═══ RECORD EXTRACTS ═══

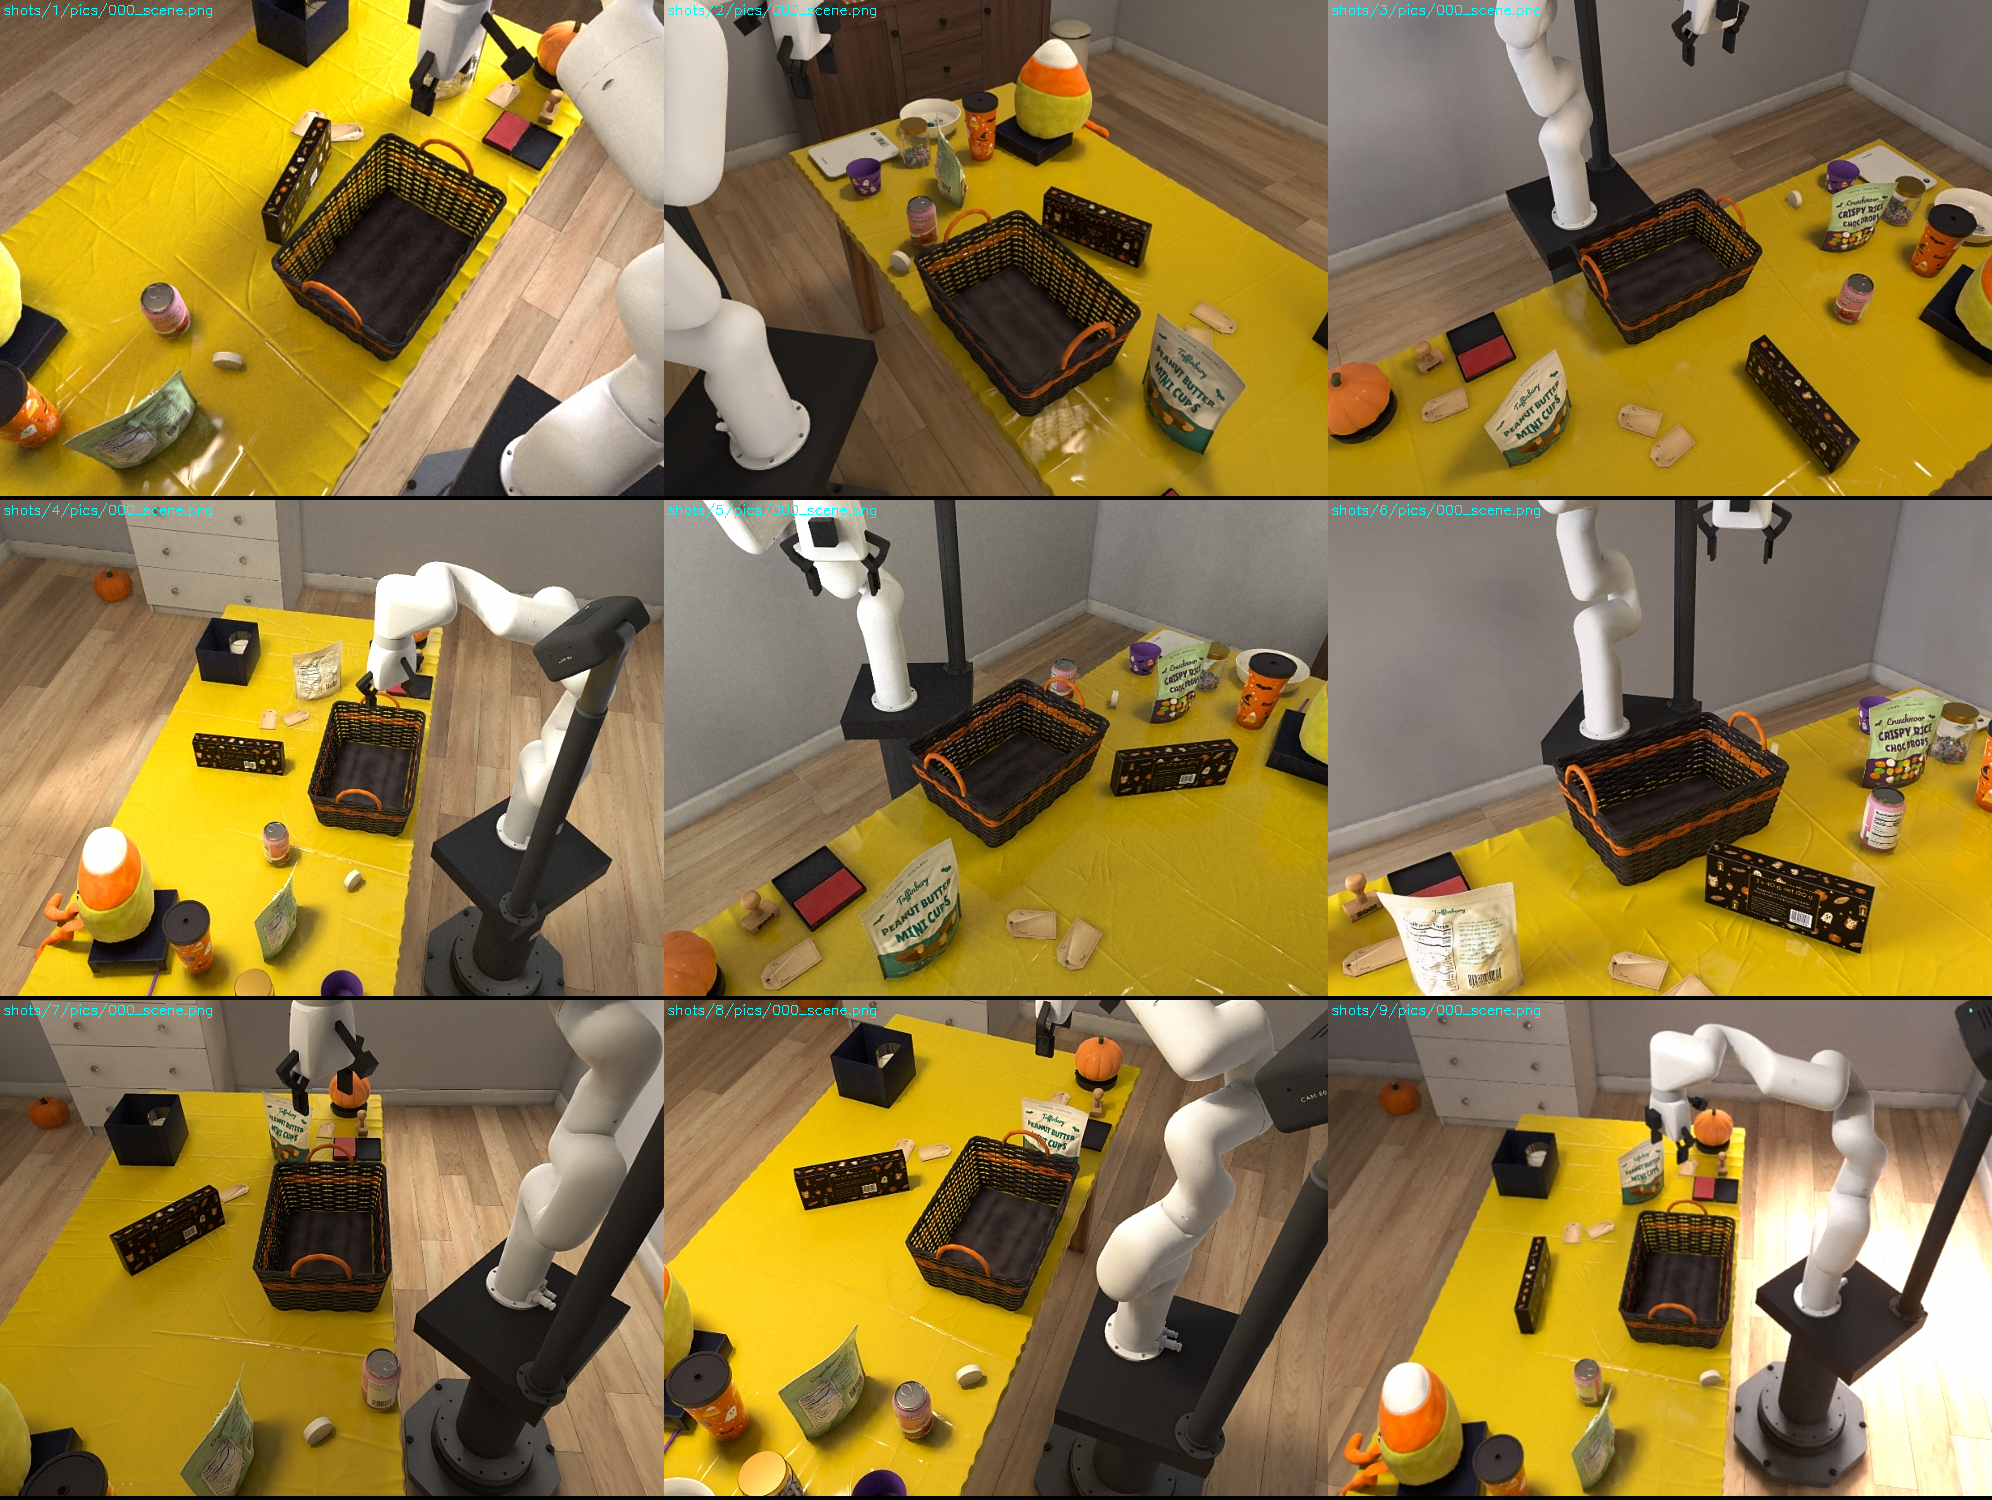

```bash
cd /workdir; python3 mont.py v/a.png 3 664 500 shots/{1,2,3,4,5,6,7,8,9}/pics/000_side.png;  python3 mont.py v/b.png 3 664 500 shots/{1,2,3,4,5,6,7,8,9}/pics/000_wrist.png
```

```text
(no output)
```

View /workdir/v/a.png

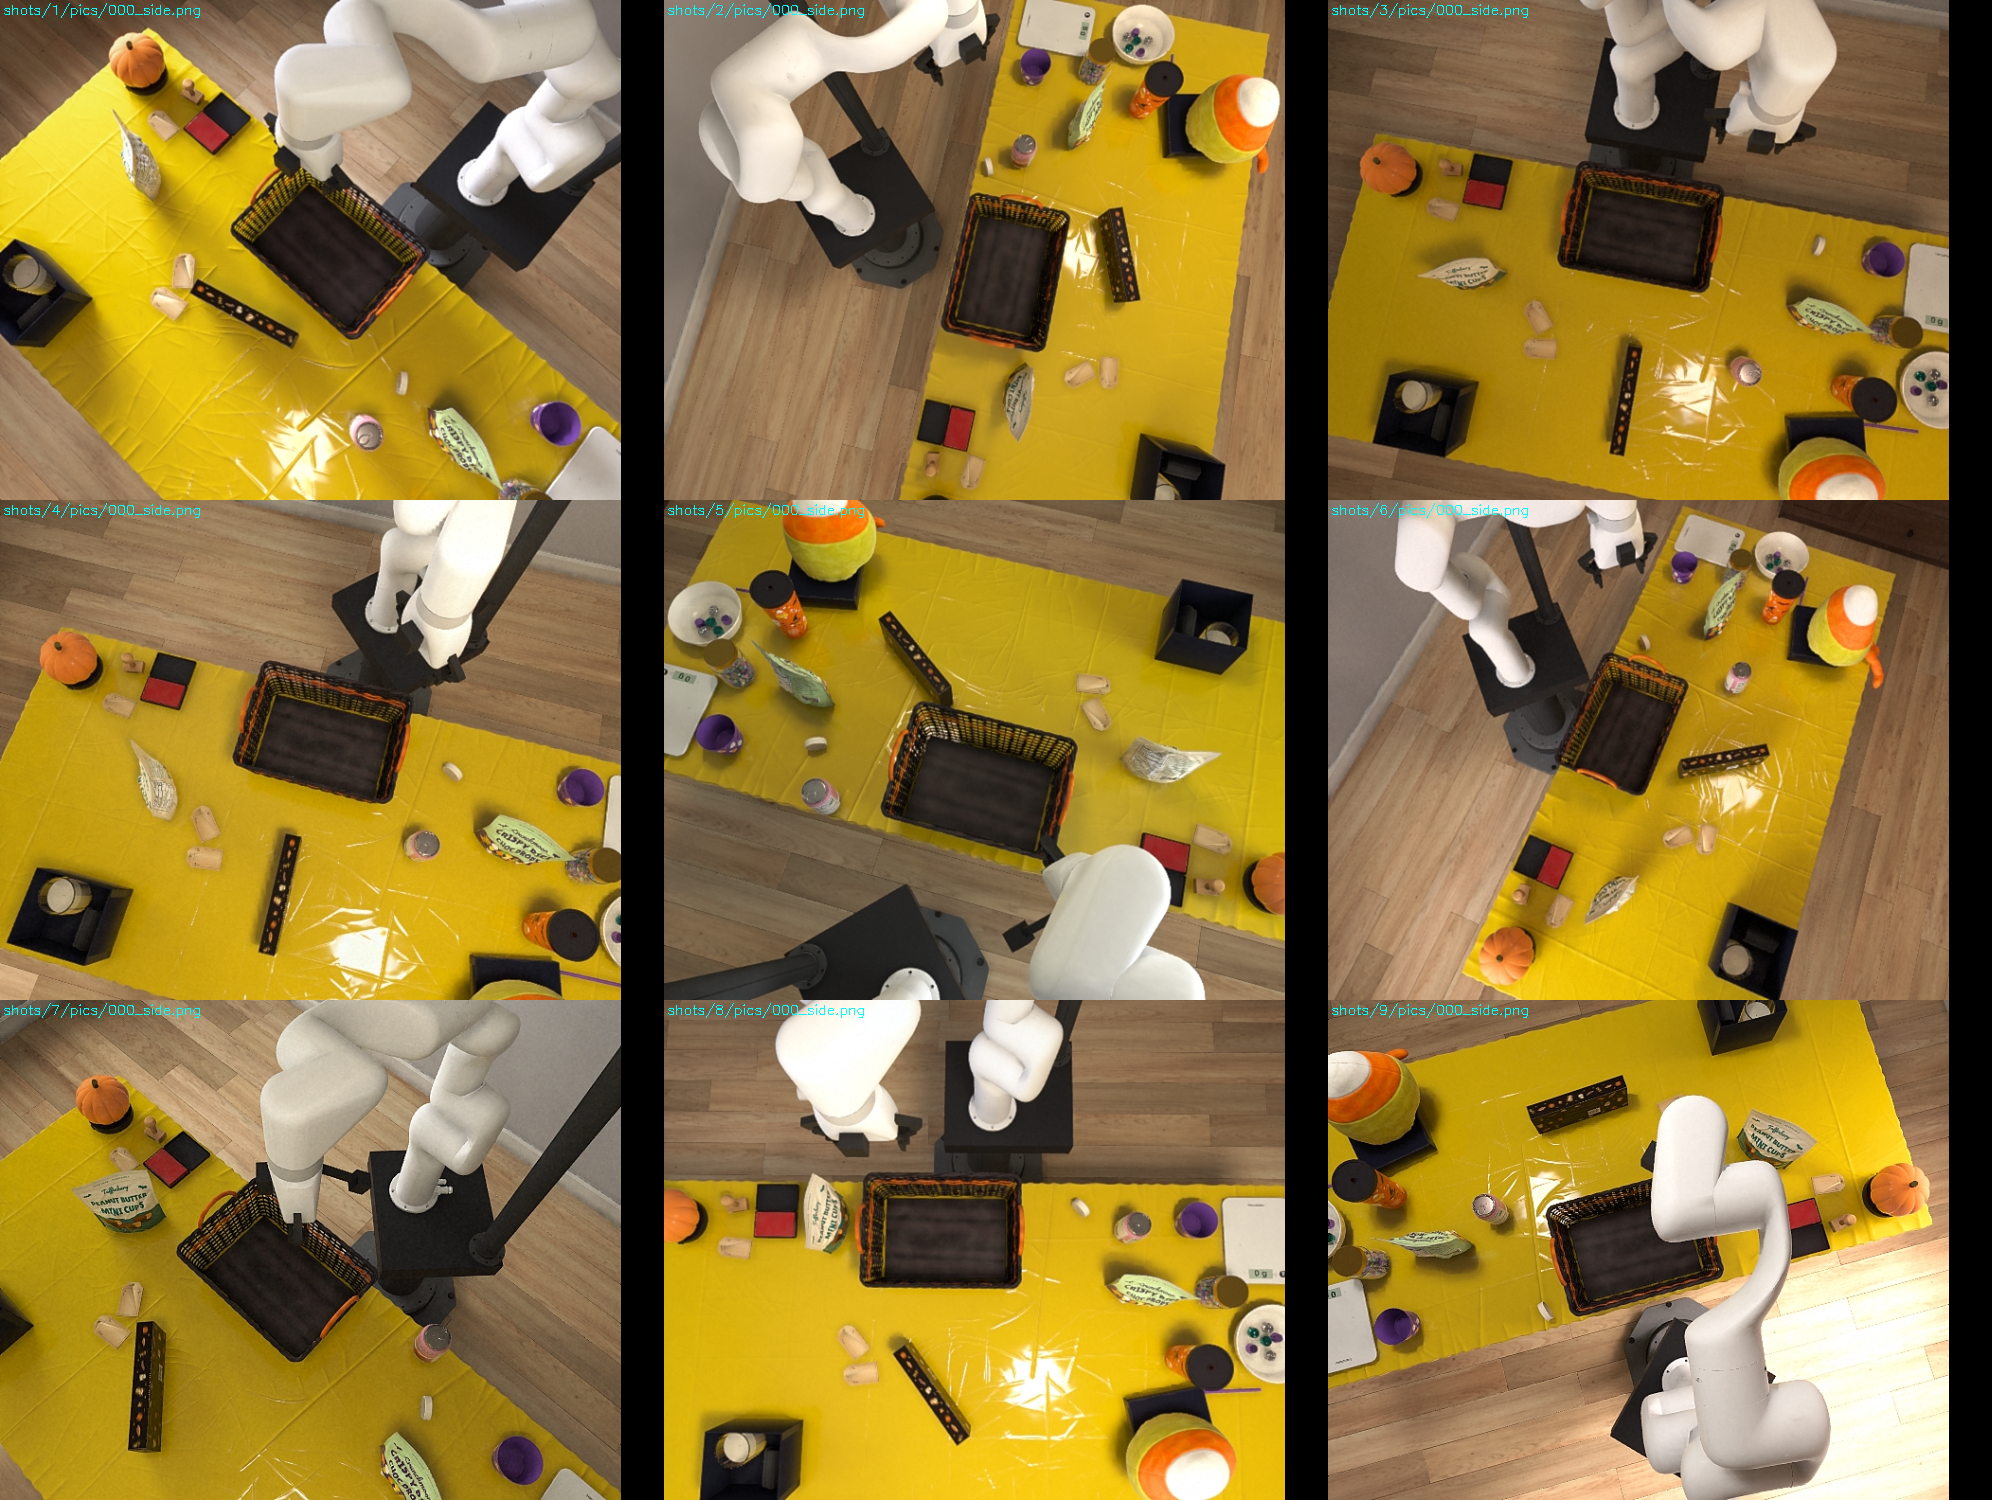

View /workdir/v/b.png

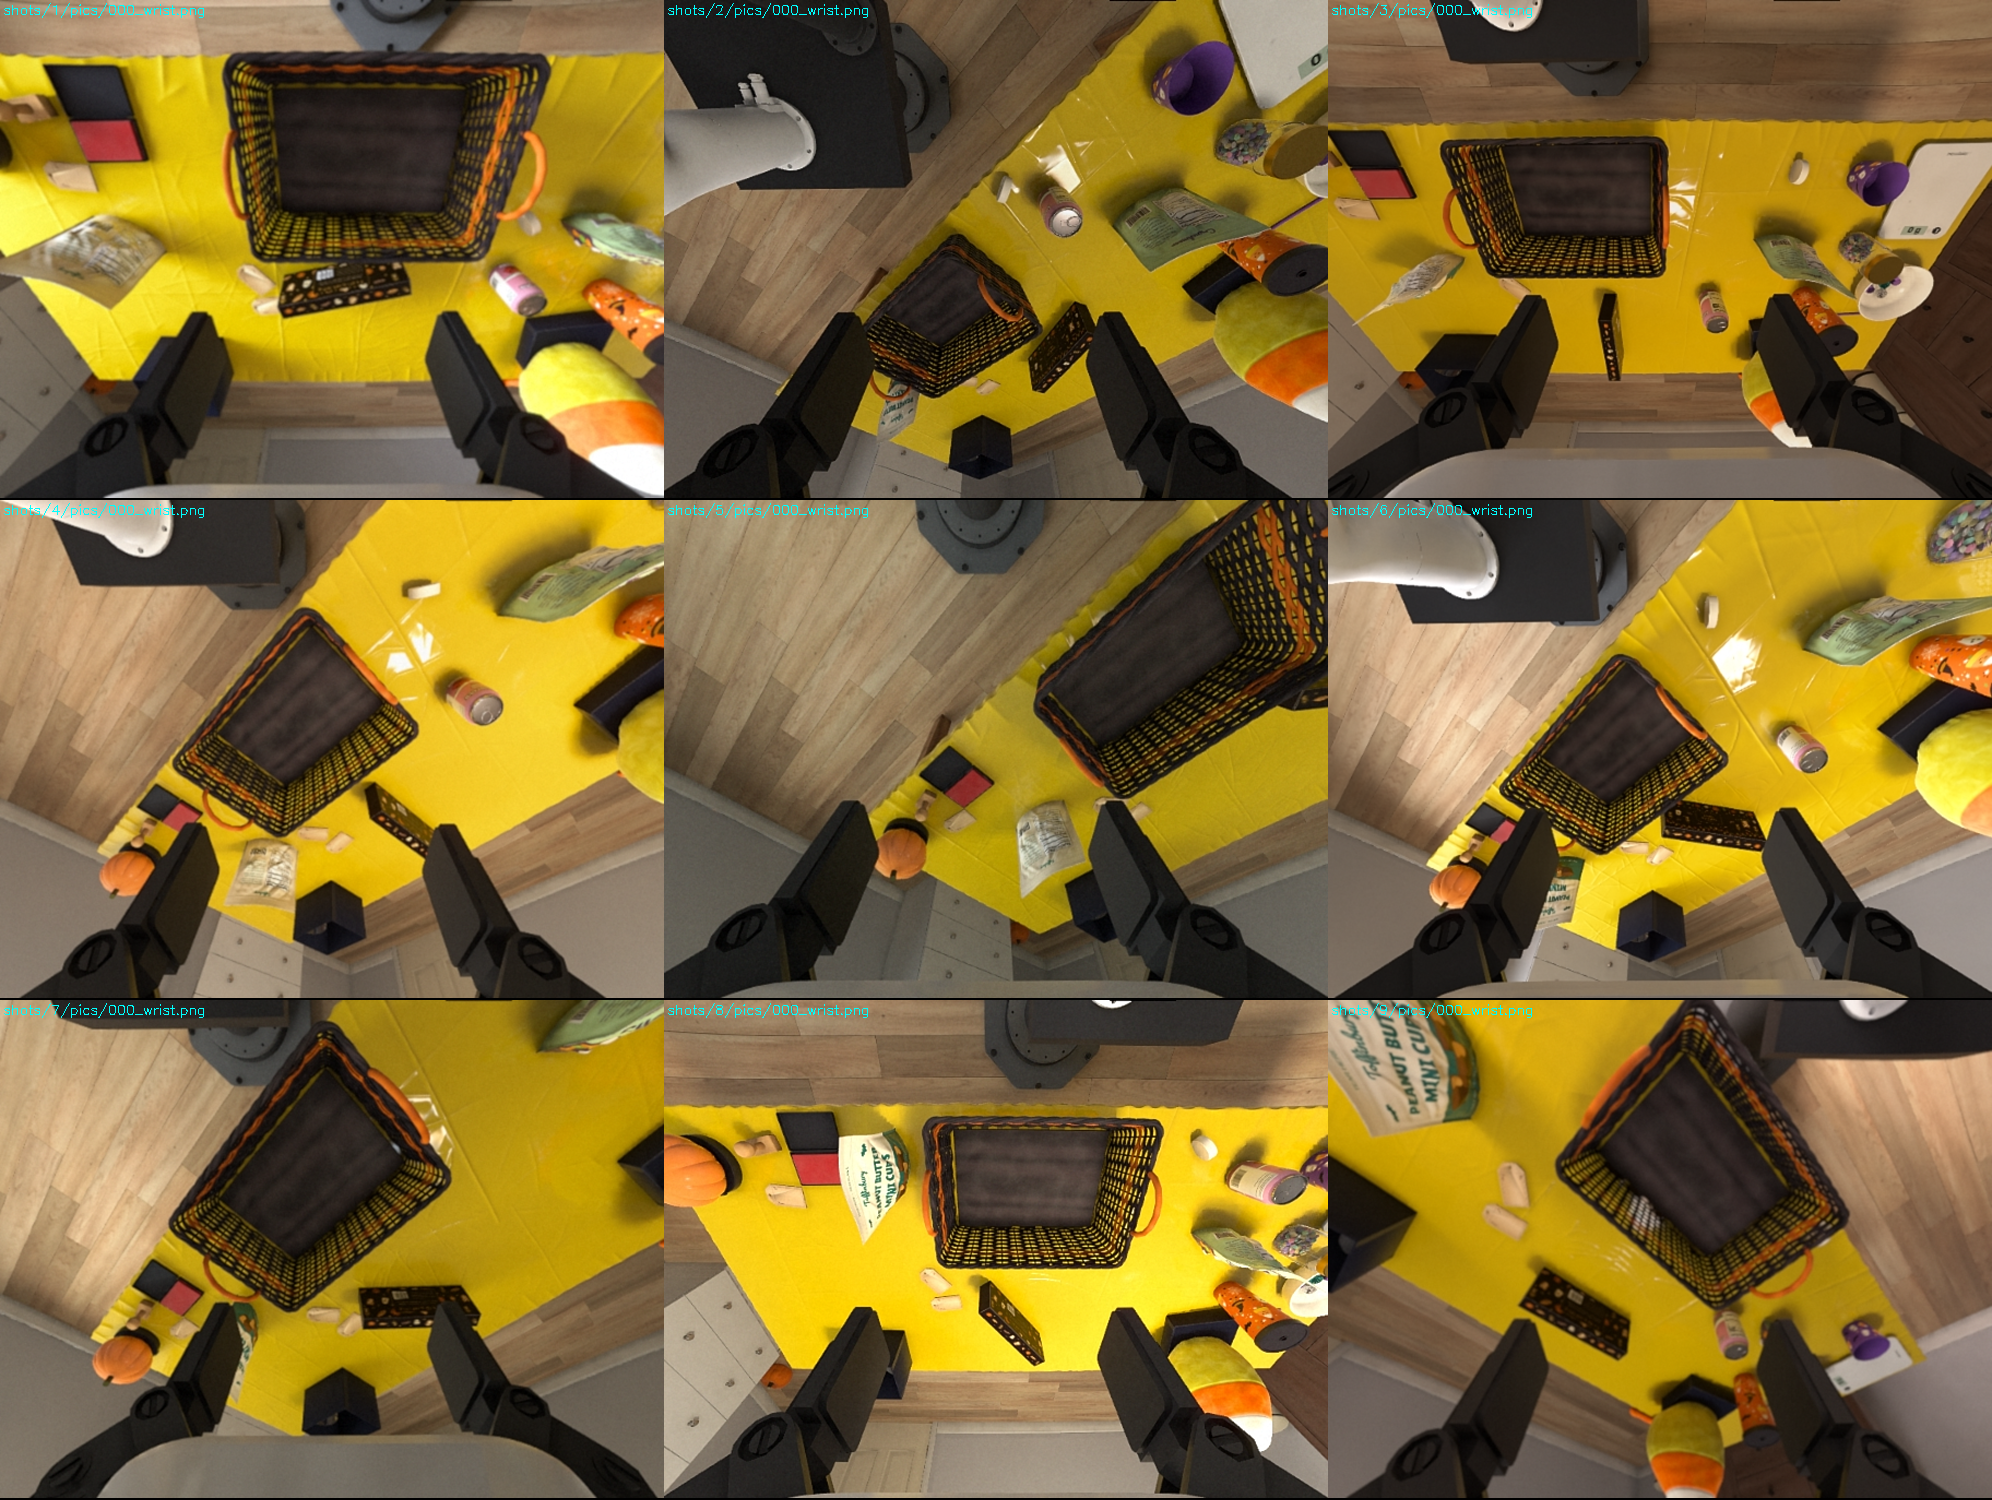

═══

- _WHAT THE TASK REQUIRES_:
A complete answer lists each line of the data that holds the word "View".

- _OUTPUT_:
View /workdir/v/a.png
View /workdir/v/b.png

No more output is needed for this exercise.